Sumana Gomes (born 23 May 1962: සුමනා ගෝමස්), is a Sri Lankan cinema actress. Often regarded as the "sexiest actress in Sri Lankan film history", Gomes is credited as the premiere sex symbol and pioneer of blue film subculture in Sri Lankan cinema. She began her acting career at a young age, starring in the 1978 blockbuster Kundala Keshi directed by Wimalanath Dissanayaka. During a career that spanned 30 years, Gomes starred in close to 35 movies which also included biographical dramas, mainstream comedies and Erotic thrillers.

==Early life==
Gomes was born on 23 May 1962 in Dehiwala-Mount Lavinia. When she was a child she aspired to become a nurse or a policewoman. She graduated from the University of Colombo Faculty of Arts and enjoyed dancing which paved the way for her first movie role in Kundala Keshi.

==Career==
After a 6-year hiatus from her debut, Gomes played several minor roles in Sasara Chethana, Maubima Nathnam Maranaya, Raja Wedakarayo and Salambak Handai all as dancers. Her supporting roles with dialogues included Obata Divura Kiyannam where she portrayed Dilu's friend, Aragalaya which was her first challenging role and Hitha Hoda Surayoo where she starred opposite Vijaya Kumaratunga in 1995. However, her rise to mainstream limelight started when she collaborated with Louie Vanderstraeten and Sunil T. Fernando in the Erotic thriller genre.

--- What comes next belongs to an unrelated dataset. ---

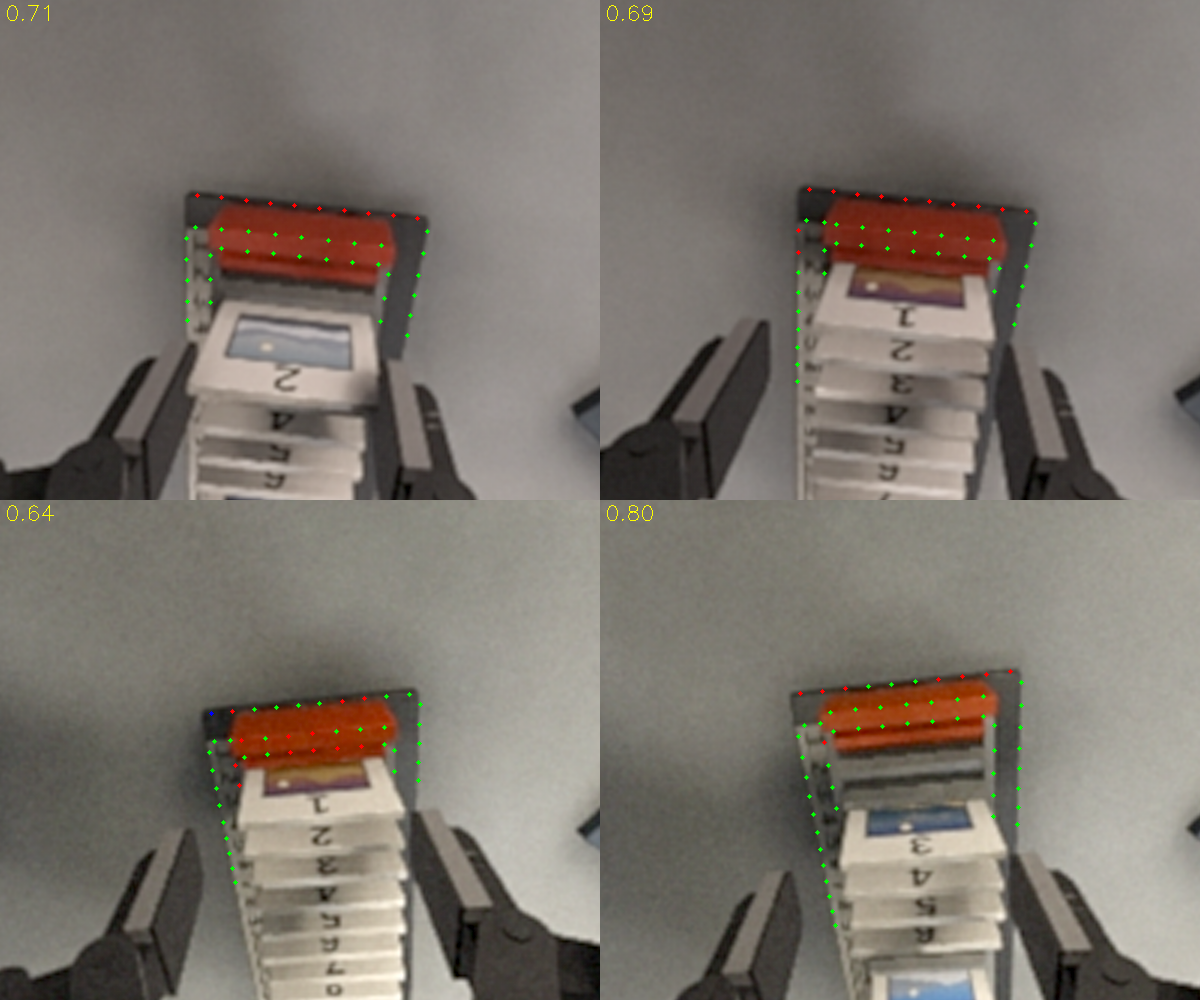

===Rise to fame and stardom===
Gomes's first breakthrough role was 'Appa Soma' in the 1997 erotic blockbuster Ege Vairaya II directed by Louie Vanderstraeten and produced by Sunil T. Fernando. The movie portrayed an LGBTQIA+ theme and also featured Chandi Rasika who played the main role 'Indira' in Ege Vairaya I. In the same year Gomes starred in Karu Disanayaka's detective thriller Ragaye Unusuma where she portrayed 'Saroja', a journalist who went undercover to assist police raid a brothel and apprehend the perpetrators. Both movies made it to the podium at the 26th Sarasaviya Awards in 1998 winning 2nd and 3rd places in the 'Famous Film' award category, making Gomes a star.

In 1998, Gomes continued as the main actress in mainstream erotic blockbusters Akkai Nangi as 'Sachitra Gamage' and Ege Vairaya III as 'Ragika Subha Gurusinghe'. By this time her movies had escalated to box office hits. In 1999, Gomes starred in the 900th film in Sri Lankan cinema Unusum Rathriya as 'Renu', a painter who entangles herself in an extramarital affair opposite Suresh Gamage and Sando Harris. In 2000, Gomes starred in Ege Vairaya IV as 'Kumari', ending the Ege Vairaya franchise.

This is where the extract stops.